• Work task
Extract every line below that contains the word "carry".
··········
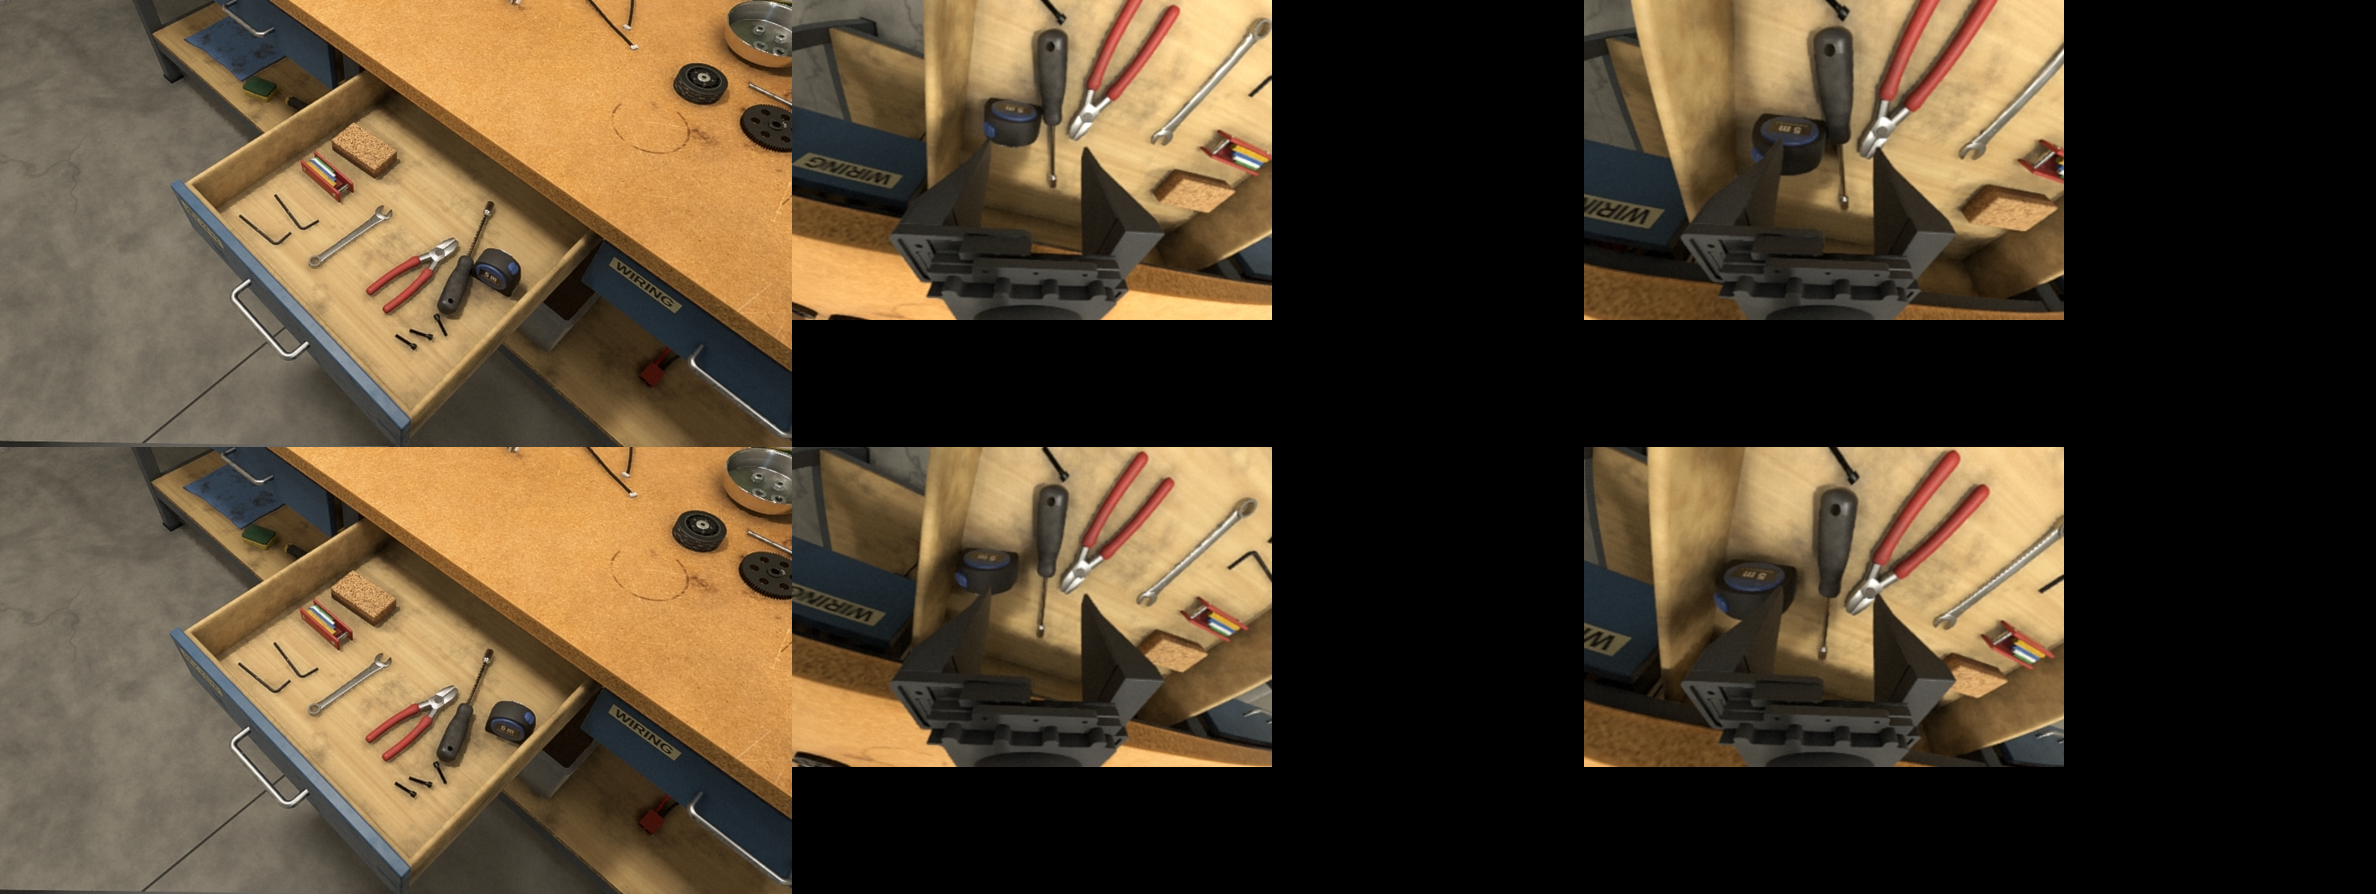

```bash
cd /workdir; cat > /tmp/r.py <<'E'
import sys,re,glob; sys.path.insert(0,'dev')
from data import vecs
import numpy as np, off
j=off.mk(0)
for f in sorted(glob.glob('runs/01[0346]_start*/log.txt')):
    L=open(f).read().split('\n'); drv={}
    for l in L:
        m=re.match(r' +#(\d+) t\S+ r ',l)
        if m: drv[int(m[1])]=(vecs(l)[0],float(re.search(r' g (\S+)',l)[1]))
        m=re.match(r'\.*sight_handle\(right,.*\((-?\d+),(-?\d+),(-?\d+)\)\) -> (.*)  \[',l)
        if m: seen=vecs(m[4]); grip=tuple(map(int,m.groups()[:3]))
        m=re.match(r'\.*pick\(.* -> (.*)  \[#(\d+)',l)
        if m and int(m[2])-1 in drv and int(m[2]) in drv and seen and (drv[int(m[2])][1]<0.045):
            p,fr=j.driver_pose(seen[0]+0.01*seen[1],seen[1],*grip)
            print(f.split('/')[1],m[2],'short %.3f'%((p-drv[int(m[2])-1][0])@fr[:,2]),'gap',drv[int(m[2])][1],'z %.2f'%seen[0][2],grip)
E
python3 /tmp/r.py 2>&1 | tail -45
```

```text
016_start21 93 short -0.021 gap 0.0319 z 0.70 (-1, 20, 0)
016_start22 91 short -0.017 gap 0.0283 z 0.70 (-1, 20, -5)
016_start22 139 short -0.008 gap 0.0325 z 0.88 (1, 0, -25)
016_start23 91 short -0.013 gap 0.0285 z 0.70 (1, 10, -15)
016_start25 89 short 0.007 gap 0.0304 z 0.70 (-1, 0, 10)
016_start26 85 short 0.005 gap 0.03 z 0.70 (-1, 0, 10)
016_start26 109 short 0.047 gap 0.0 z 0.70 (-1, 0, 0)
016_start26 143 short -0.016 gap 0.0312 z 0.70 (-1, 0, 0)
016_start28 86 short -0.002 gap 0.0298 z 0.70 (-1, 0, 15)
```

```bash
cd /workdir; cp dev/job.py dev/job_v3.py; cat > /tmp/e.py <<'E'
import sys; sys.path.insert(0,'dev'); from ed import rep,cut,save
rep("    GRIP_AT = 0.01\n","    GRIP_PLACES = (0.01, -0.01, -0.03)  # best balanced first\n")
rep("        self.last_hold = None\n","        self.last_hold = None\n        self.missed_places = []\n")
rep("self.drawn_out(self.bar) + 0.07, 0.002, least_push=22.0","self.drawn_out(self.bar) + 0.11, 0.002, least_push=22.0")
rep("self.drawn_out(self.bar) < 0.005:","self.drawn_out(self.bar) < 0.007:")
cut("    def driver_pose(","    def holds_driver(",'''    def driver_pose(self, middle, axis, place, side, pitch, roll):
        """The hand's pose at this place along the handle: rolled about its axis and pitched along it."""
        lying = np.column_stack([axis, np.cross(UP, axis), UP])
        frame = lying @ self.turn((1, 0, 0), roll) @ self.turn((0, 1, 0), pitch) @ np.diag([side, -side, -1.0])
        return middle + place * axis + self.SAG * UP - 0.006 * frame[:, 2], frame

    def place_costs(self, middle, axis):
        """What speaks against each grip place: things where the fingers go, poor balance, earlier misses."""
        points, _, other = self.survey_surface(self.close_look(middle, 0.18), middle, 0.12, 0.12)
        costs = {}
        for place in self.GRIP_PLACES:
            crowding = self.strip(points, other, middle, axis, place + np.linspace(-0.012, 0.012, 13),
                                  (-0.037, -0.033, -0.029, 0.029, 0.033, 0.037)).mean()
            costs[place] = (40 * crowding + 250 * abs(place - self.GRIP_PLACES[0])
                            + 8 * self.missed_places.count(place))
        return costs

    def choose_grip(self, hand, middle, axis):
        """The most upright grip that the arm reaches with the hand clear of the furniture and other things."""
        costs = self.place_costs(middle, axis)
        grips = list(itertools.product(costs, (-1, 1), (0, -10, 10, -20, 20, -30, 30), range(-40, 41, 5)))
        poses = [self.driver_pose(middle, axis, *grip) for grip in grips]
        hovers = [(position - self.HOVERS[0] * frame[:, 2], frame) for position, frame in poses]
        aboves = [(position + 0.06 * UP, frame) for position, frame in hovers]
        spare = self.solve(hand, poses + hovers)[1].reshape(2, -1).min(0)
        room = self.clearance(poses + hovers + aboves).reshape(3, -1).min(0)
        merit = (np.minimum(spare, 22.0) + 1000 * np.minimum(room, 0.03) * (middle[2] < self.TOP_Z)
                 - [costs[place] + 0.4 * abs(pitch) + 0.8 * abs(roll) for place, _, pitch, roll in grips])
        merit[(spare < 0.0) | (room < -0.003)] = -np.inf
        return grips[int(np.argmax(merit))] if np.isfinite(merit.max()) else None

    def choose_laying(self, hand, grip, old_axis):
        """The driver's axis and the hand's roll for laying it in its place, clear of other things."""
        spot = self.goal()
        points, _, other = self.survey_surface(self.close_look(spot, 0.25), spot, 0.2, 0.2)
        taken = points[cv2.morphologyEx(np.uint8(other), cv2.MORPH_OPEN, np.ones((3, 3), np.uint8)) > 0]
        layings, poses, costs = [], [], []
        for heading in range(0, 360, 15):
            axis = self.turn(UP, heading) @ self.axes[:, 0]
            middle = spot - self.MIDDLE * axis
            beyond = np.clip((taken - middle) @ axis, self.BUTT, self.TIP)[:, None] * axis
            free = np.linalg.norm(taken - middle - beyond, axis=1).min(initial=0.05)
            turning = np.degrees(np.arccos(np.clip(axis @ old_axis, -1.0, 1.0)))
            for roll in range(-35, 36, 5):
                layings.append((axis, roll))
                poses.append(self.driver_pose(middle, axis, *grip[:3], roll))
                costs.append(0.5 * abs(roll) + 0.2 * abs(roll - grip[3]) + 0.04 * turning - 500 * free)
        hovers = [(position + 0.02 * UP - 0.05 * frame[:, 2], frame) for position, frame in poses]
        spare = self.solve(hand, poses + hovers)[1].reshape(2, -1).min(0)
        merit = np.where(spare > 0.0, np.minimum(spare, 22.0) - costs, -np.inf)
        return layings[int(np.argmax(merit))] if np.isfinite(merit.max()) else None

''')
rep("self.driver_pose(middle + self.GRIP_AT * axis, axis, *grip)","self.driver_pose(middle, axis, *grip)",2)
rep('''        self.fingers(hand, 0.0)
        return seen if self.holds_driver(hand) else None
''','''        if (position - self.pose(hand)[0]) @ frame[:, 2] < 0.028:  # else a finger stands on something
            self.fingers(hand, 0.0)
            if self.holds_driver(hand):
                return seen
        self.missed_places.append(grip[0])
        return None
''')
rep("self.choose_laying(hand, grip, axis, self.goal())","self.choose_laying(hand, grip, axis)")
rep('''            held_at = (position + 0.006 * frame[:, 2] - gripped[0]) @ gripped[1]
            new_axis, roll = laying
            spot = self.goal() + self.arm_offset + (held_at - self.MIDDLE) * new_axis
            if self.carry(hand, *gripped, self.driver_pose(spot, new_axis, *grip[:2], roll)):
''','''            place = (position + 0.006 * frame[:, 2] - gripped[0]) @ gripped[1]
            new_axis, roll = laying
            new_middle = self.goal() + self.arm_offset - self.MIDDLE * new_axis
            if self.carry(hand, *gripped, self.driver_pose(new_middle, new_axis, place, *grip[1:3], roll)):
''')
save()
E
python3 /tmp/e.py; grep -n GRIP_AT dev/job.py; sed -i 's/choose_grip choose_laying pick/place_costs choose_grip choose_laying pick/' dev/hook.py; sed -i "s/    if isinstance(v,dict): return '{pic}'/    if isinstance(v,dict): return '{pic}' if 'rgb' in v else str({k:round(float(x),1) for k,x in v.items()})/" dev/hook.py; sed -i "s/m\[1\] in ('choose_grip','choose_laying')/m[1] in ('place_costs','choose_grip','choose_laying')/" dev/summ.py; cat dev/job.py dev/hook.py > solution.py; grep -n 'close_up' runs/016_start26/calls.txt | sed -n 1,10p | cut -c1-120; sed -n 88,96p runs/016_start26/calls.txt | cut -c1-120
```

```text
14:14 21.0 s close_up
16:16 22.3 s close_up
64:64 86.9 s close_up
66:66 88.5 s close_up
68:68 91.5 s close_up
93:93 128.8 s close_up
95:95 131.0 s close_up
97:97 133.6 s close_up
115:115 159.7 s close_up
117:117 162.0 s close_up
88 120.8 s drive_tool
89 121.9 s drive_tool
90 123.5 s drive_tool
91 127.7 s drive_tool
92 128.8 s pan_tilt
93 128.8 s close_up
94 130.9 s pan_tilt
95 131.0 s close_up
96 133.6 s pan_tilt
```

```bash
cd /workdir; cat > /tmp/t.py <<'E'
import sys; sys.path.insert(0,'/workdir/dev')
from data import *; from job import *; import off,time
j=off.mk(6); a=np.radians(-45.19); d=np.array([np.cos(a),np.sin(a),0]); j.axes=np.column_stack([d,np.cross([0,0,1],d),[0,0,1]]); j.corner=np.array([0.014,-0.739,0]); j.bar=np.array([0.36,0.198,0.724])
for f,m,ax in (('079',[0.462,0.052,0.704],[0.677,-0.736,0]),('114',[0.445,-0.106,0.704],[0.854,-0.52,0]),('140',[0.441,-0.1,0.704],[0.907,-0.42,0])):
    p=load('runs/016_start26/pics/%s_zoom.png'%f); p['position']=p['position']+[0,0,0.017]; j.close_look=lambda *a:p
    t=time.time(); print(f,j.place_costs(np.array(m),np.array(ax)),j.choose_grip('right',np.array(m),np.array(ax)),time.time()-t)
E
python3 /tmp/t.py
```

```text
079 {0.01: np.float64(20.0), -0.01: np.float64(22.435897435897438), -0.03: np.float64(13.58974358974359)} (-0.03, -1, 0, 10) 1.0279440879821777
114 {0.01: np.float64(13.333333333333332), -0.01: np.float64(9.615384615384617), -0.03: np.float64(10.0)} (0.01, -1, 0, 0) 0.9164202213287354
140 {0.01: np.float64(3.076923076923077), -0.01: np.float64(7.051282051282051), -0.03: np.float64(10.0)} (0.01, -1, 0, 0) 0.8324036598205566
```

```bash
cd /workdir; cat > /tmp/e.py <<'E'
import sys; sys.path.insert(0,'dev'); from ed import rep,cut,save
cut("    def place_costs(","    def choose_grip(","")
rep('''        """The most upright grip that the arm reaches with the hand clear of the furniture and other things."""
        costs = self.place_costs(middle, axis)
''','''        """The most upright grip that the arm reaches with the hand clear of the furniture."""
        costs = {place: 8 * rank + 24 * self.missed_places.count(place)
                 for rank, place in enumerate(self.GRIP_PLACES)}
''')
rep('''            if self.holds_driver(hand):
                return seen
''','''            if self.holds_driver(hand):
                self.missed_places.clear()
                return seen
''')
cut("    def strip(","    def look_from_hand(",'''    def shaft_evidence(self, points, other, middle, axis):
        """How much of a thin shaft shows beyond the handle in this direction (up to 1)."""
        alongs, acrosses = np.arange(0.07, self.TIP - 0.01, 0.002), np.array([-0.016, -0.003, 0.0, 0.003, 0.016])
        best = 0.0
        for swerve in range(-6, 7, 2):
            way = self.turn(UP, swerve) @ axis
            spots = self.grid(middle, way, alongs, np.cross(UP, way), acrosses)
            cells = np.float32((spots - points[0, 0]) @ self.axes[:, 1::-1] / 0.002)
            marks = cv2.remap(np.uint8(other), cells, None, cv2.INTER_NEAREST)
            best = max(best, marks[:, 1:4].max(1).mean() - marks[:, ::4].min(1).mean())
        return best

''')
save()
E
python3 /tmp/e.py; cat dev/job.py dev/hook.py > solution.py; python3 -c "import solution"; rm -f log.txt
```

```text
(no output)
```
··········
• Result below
            if self.carry(hand, *gripped, self.driver_pose(spot, new_axis, *grip[:2], roll)):
            if self.carry(hand, *gripped, self.driver_pose(new_middle, new_axis, place, *grip[1:3], roll)):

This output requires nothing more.